IMF Supervision of G-20 Rescue Package Stirs Concern Among Anti-poverty Groups

Leaders of the world's top wealthy and developing economies have reached agreement on tighter regulation of global financial bodies in a bid to spur recovery from a pervasive economic crisis. The G-20 meeting in London also allotted more than a $1 trillion boost to the International Monetary Fund, partly to insulate less fortunate countries from the impact of the worldwide slump.

Critics say a 30-year IMF record of measures that have restrained development goals in Africa and Latin America, rather than promoting them, makes the G-20 designation of the IMF a questionable choice to pursue these protections unless the lending giant enacts reforms on its own tight conditionality for loans. As Africa's largest producer and a prominent exporter of minerals and energy resources, South Africa was the only African country in attendance as a member of the group of 20 nations. Robert Weissman is the director of Essential Action, a Washington-based corporate accountability group. He says African nations have a lot at stake in today's shaky financial environment and were not given adequate representation at the London summit.

"Africa should be represented at international deliberations, not by any single country, whether it's South Africa or Kenya or Cameroon. The continent and its billion people need to have a representative space at international negotiations that is comparable to the space given to other groups of a billion people at a time. And we're really seeing here rules of the global economy being remade to some considerable extent. And the people that are being worst affected by the existing rules have virtually no say whatsoever in how they are going to be re-crafted," he claimed.

Weissman and other critics argue that IMF lending has imposed stringent conditions on poor countries that have prevented them from making enough progress in their local development agendas to catch up with the rest of the world. As such he says, the G-20's turning over of hundreds of billions of dollars to the IMF could make impoverished countries more vulnerable to the current economic shortfall unless the lending institution reforms the terms of its credit practices.

"The IMF has a record of preventing countries from expanding their spending in the areas of health care and education, and other social needs. We and many advocates have said that they need to exempt those sectors from the kind of budget caps that they impose on countries. We'd rather those budget caps weren't imposed at all, but if they are, spending in these sectors has to be permitted to be expanded. That's a very important first step for the IMF. There also needs to be expanded debt cancellation from the IMF so that countries are no longer pouring their money out into endless debt payments, but are able to spend it on local investments in health care and education and the rest of the national economy," he said.
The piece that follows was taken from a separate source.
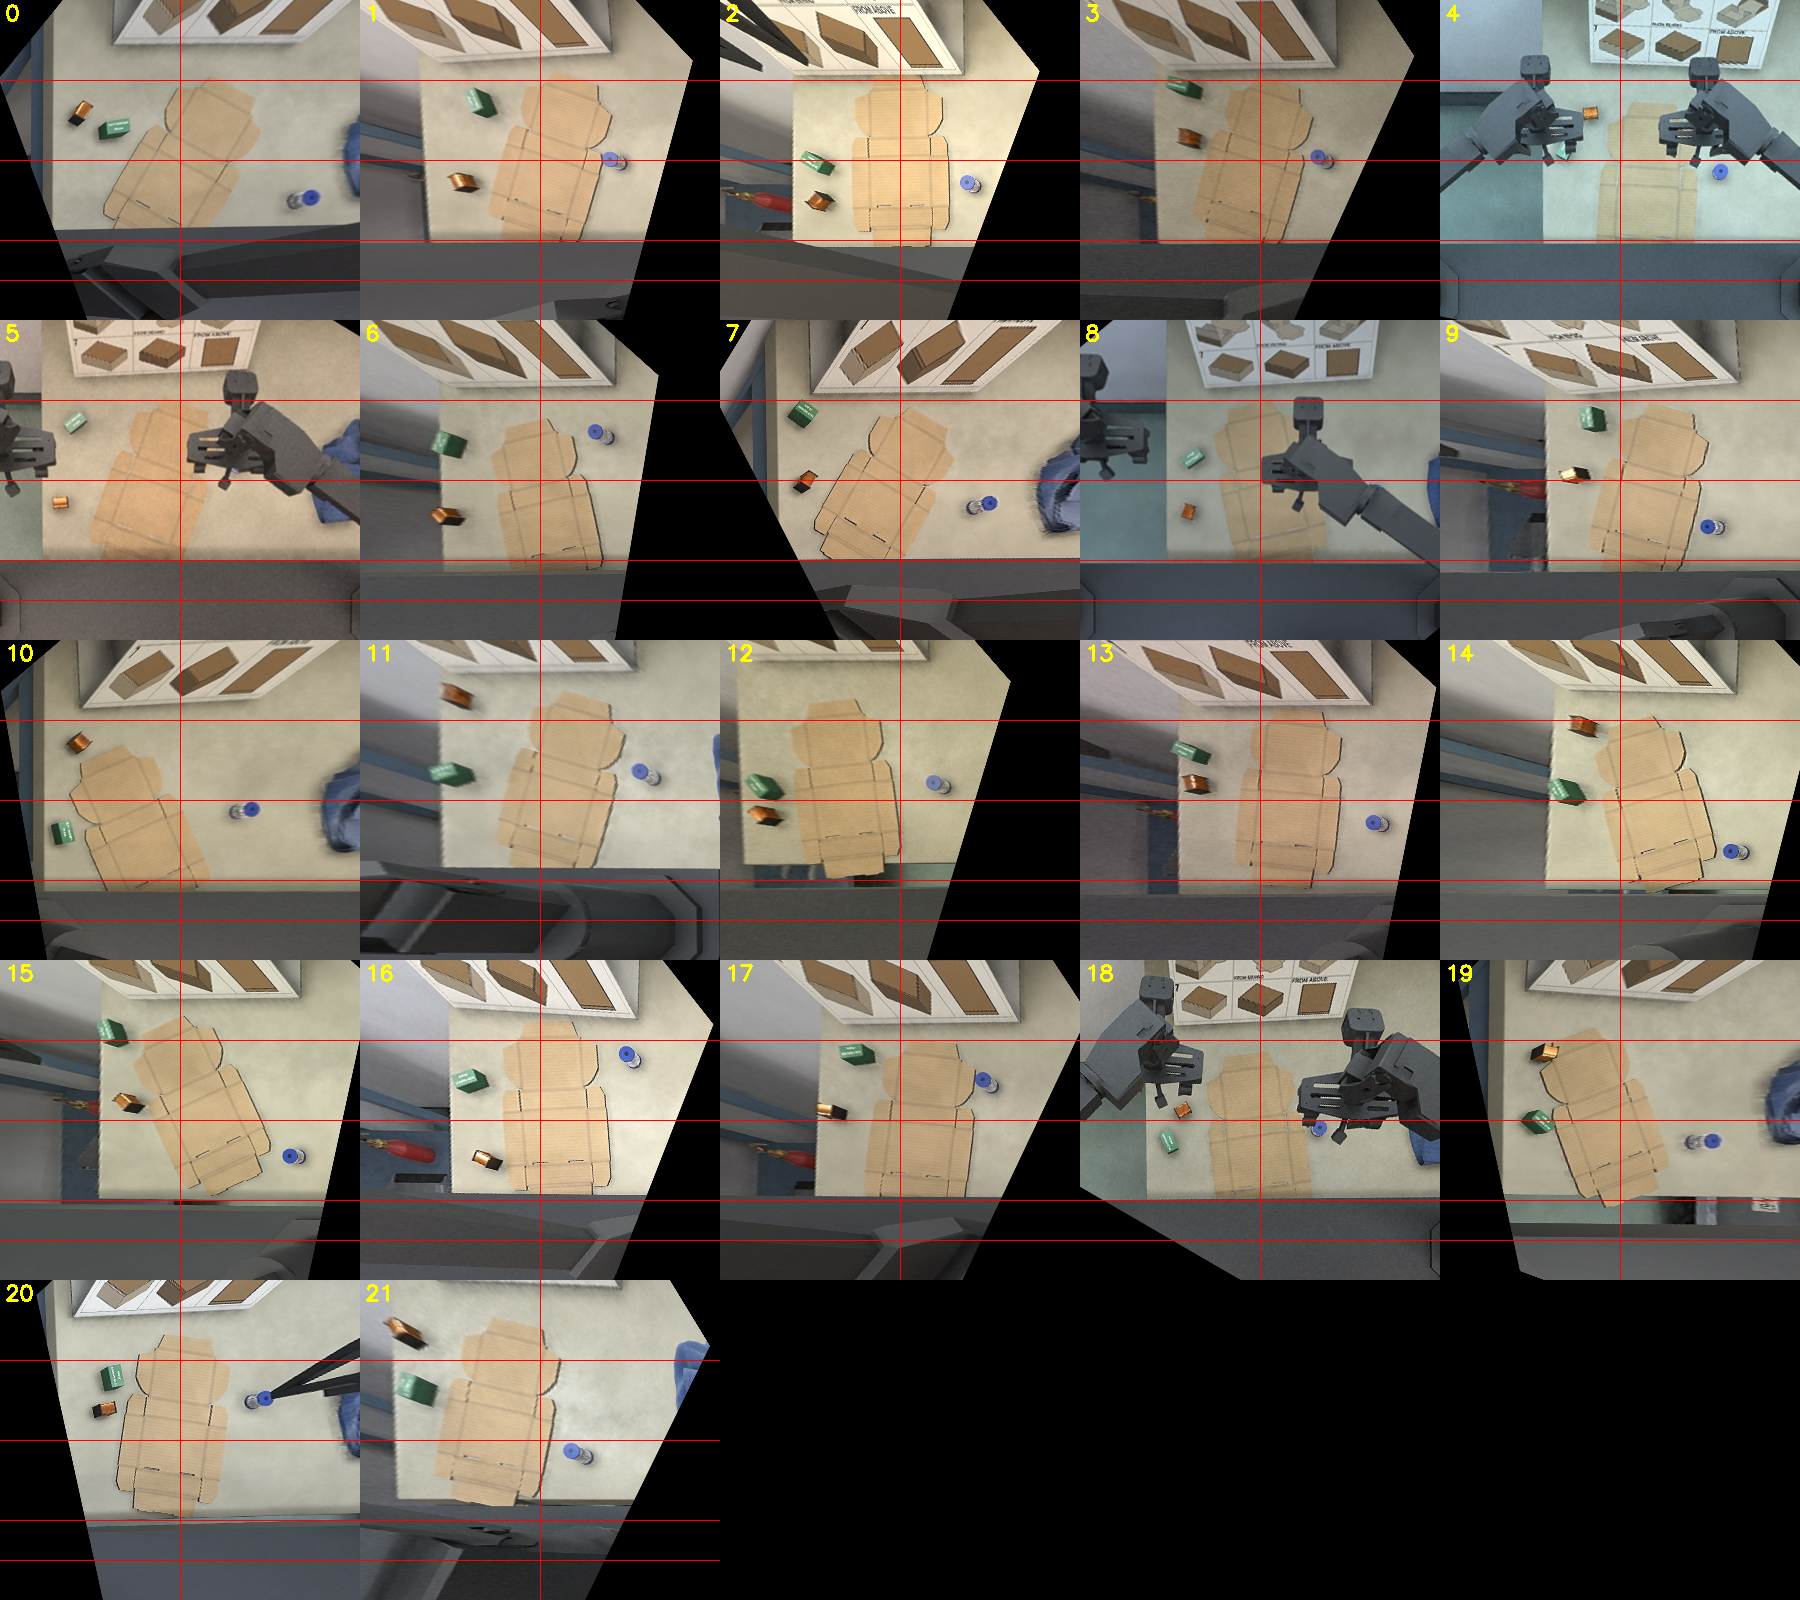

The G-20 leaders pledged to prevent banks, investors, creditors, and top corporation executives from committing the excesses that spurred the massive decline in value that rattled major economies for the past seven month. They said they hoped that poor nations which depend on creating markets for their export goods will benefit from the large IMF infusion, designed to boost trade and extend credit for developing countries to produce the goods they sell. But Weissman says there are more effective ways to accomplish these goals for African nations.

"It would have been much better if they had been transferred to developing countries through other institutions, including regional institutions. But if it's going to go through the IMF, the G-20 countries really ought to specify that they will adopt changes or insist on changes at the IMF before the money goes through so that there's a certainty that we don't see this replication of the last 30 years where the IMF is putting money into countries, but imposing on them such harmful conditions that their economies have been in either chronic recession or failing to meet their potential," he cautioned.

Among the most immediate concerns that Weissman says the world crisis could aggravate for countries in Africa is food production. Countries that have lost food self-sufficiency have no choice but to import, and he believes that the international financial institutions need to promote a shift in countries' systems of food production so they are able to feed themselves.

"Here again, we see that the IMF, as well as the World Bank, have played a really harmful role in having countries dismantle their agricultural supports and the systems that have enabled farmers to produce food for the local market and instead, orienting those farmers and those agricultural systems to produce for export markets, where they've fared poorly. It's been a terrible bargain, and it's really put developing countries in a miserably vulnerable situation and led to the expansion of hunger. That whole arrangement has to be readjusted, and the IMF and the World Bank either need to support it or at least get out of the way and not prevent countries from undertaking the kind of appropriate measures to support local farmers producing for local needs," he advised.

Weissman says the US Congress will have a window of opportunity when it holds hearings on the special US appropriations for the Fund to influence IMF policies and push for making lending policies more geared toward the needs of developing countries.

He also points out that President Obama's description of "honest disagreements" that G-20 nations were able to overcome had to do with two major issues. The first dispute involved complaints, mainly from developing countries against the European nations over governance arrangements of the international financial bodies and the desire of developing nations to have a greater say in how they are run.

The other large dispute concerned groups of countries that favor a large stimulus approach of huge fiscal and monetary expansions of the world economy, a strategy that is opposed, most notably by several European nations who have urged using more powerful tools of financial re-regulation to reverse the global economic slide.